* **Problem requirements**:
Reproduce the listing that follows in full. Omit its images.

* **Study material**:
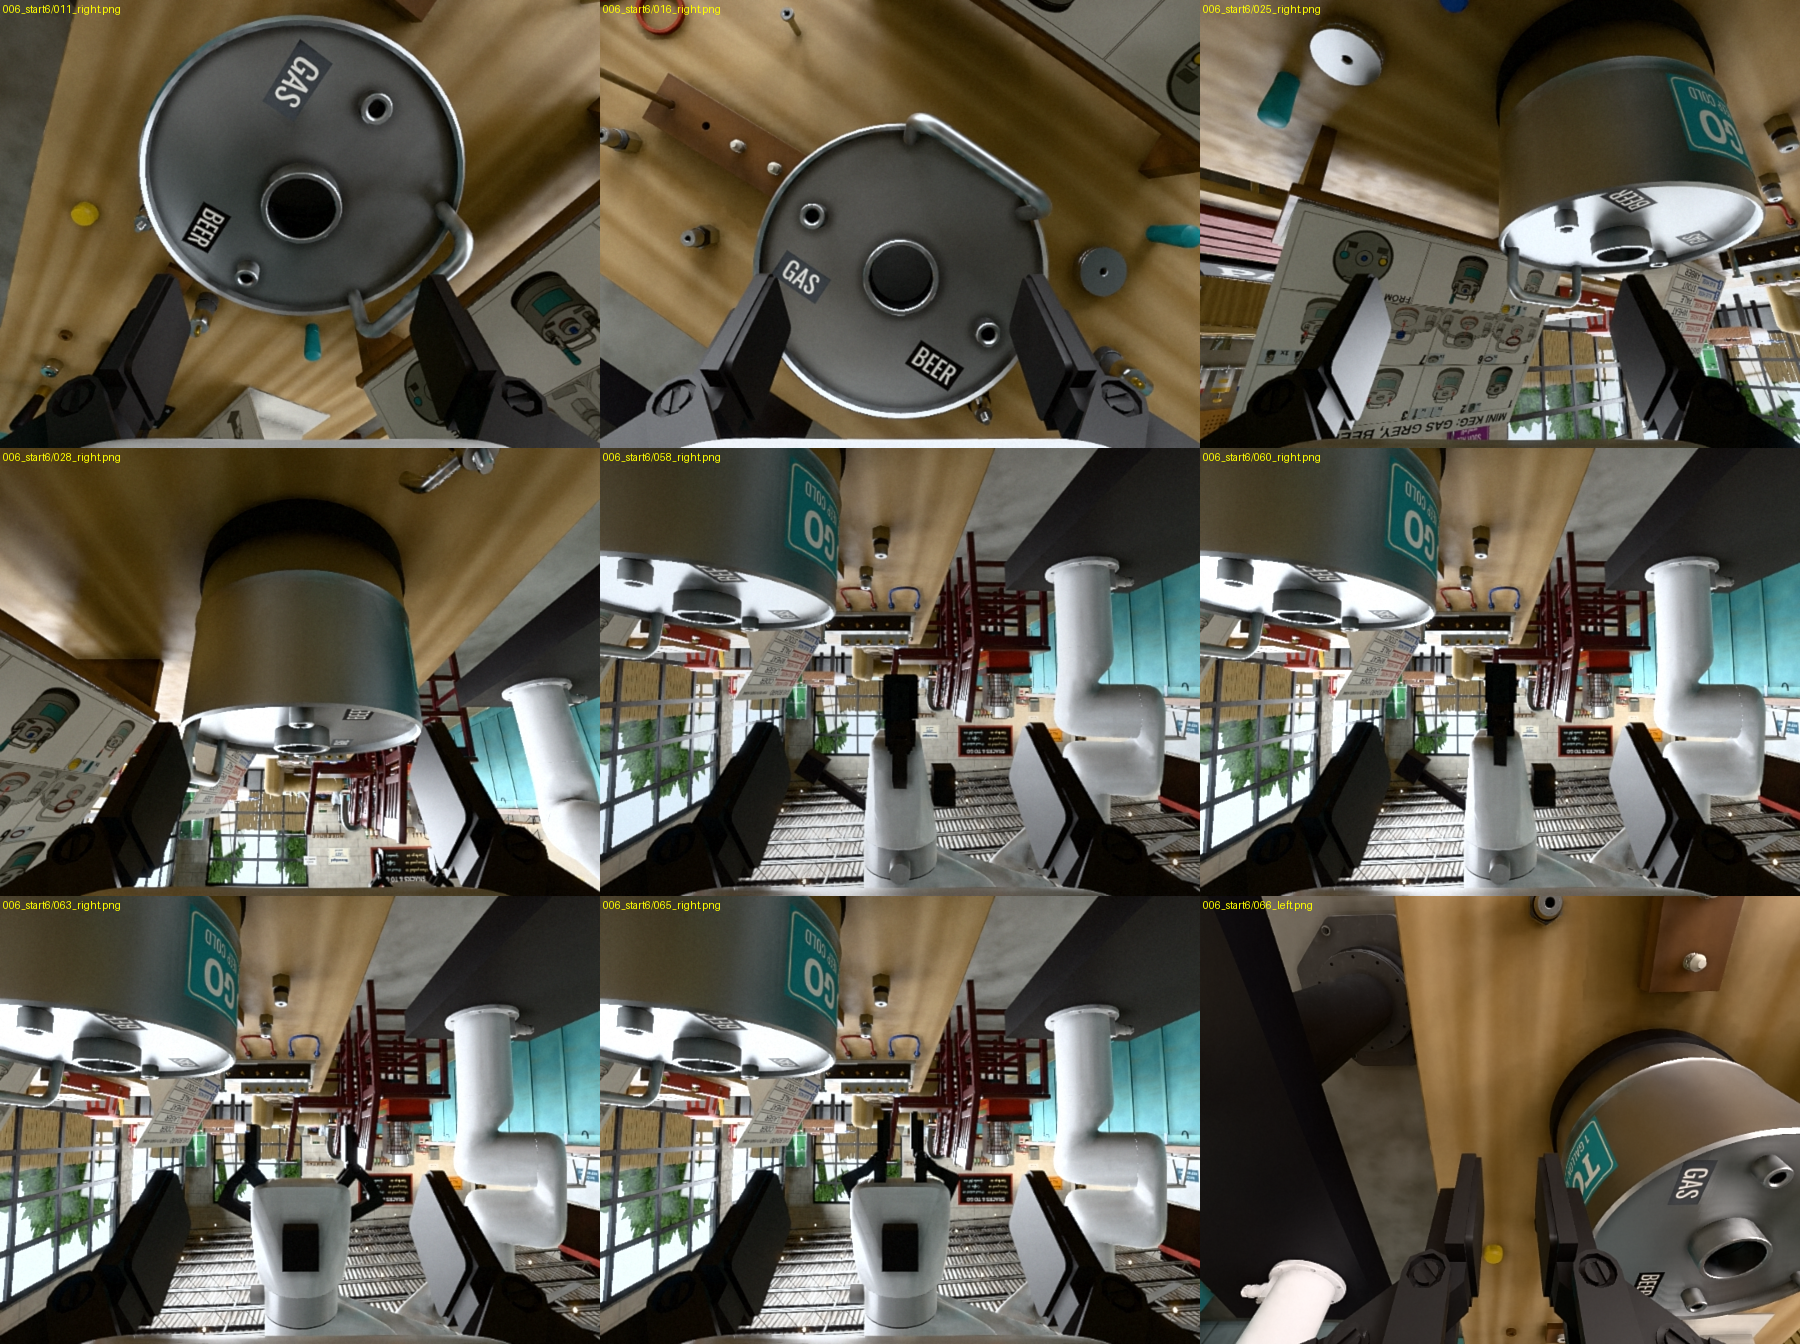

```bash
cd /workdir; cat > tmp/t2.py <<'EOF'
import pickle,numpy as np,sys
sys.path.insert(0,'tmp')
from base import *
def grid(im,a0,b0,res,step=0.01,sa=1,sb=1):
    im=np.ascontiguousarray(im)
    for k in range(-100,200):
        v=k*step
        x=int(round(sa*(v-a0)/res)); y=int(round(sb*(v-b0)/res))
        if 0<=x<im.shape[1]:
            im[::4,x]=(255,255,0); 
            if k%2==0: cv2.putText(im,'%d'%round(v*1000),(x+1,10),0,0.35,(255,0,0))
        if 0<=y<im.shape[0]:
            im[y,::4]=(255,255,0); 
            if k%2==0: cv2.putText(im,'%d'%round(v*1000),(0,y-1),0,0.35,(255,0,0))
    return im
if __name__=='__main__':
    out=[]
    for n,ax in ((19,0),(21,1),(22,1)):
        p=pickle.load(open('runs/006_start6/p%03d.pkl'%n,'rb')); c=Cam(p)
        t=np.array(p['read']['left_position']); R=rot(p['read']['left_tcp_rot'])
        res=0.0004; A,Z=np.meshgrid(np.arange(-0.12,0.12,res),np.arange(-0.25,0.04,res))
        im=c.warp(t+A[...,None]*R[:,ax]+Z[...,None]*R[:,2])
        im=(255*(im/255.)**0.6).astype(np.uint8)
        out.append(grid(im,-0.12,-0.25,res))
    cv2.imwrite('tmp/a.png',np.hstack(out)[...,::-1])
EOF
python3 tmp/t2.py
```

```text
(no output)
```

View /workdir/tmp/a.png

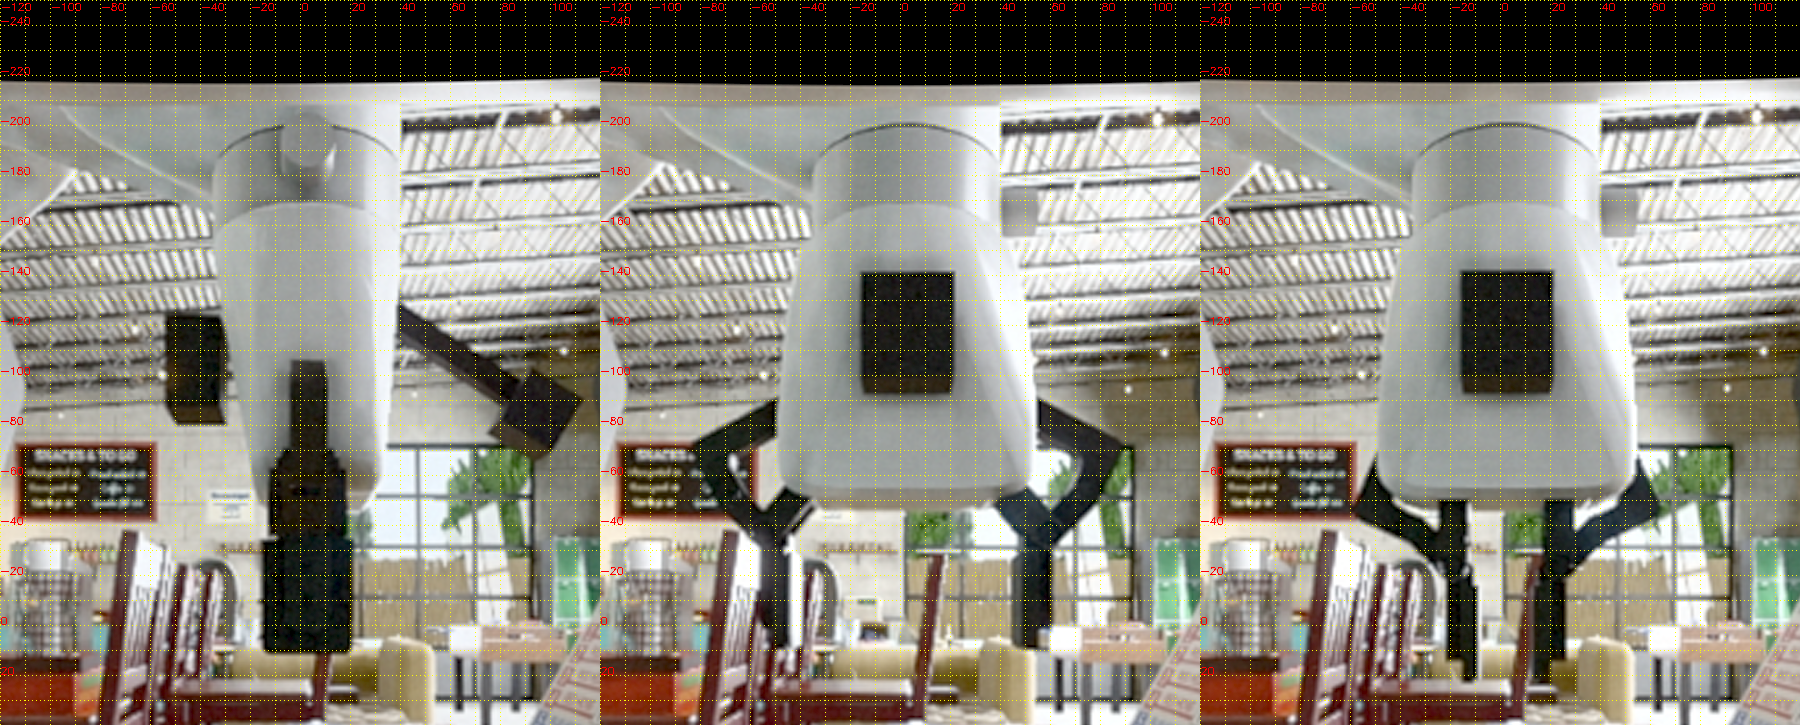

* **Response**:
```bash
cd /workdir; cat > tmp/t2.py <<'EOF'
import pickle,numpy as np,sys
sys.path.insert(0,'tmp')
from base import *
def grid(im,a0,b0,res,step=0.01,sa=1,sb=1):
    im=np.ascontiguousarray(im)
    for k in range(-100,200):
        v=k*step
        x=int(round(sa*(v-a0)/res)); y=int(round(sb*(v-b0)/res))
        if 0<=x<im.shape[1]:
            im[::4,x]=(255,255,0); 
            if k%2==0: cv2.putText(im,'%d'%round(v*1000),(x+1,10),0,0.35,(255,0,0))
        if 0<=y<im.shape[0]:
            im[y,::4]=(255,255,0); 
            if k%2==0: cv2.putText(im,'%d'%round(v*1000),(0,y-1),0,0.35,(255,0,0))
    return im
if __name__=='__main__':
    out=[]
    for n,ax in ((19,0),(21,1),(22,1)):
        p=pickle.load(open('runs/006_start6/p%03d.pkl'%n,'rb')); c=Cam(p)
        t=np.array(p['read']['left_position']); R=rot(p['read']['left_tcp_rot'])
        res=0.0004; A,Z=np.meshgrid(np.arange(-0.12,0.12,res),np.arange(-0.25,0.04,res))
        im=c.warp(t+A[...,None]*R[:,ax]+Z[...,None]*R[:,2])
        im=(255*(im/255.)**0.6).astype(np.uint8)
        out.append(grid(im,-0.12,-0.25,res))
    cv2.imwrite('tmp/a.png',np.hstack(out)[...,::-1])
EOF
python3 tmp/t2.py
```

```text
(no output)
```

View /workdir/tmp/a.png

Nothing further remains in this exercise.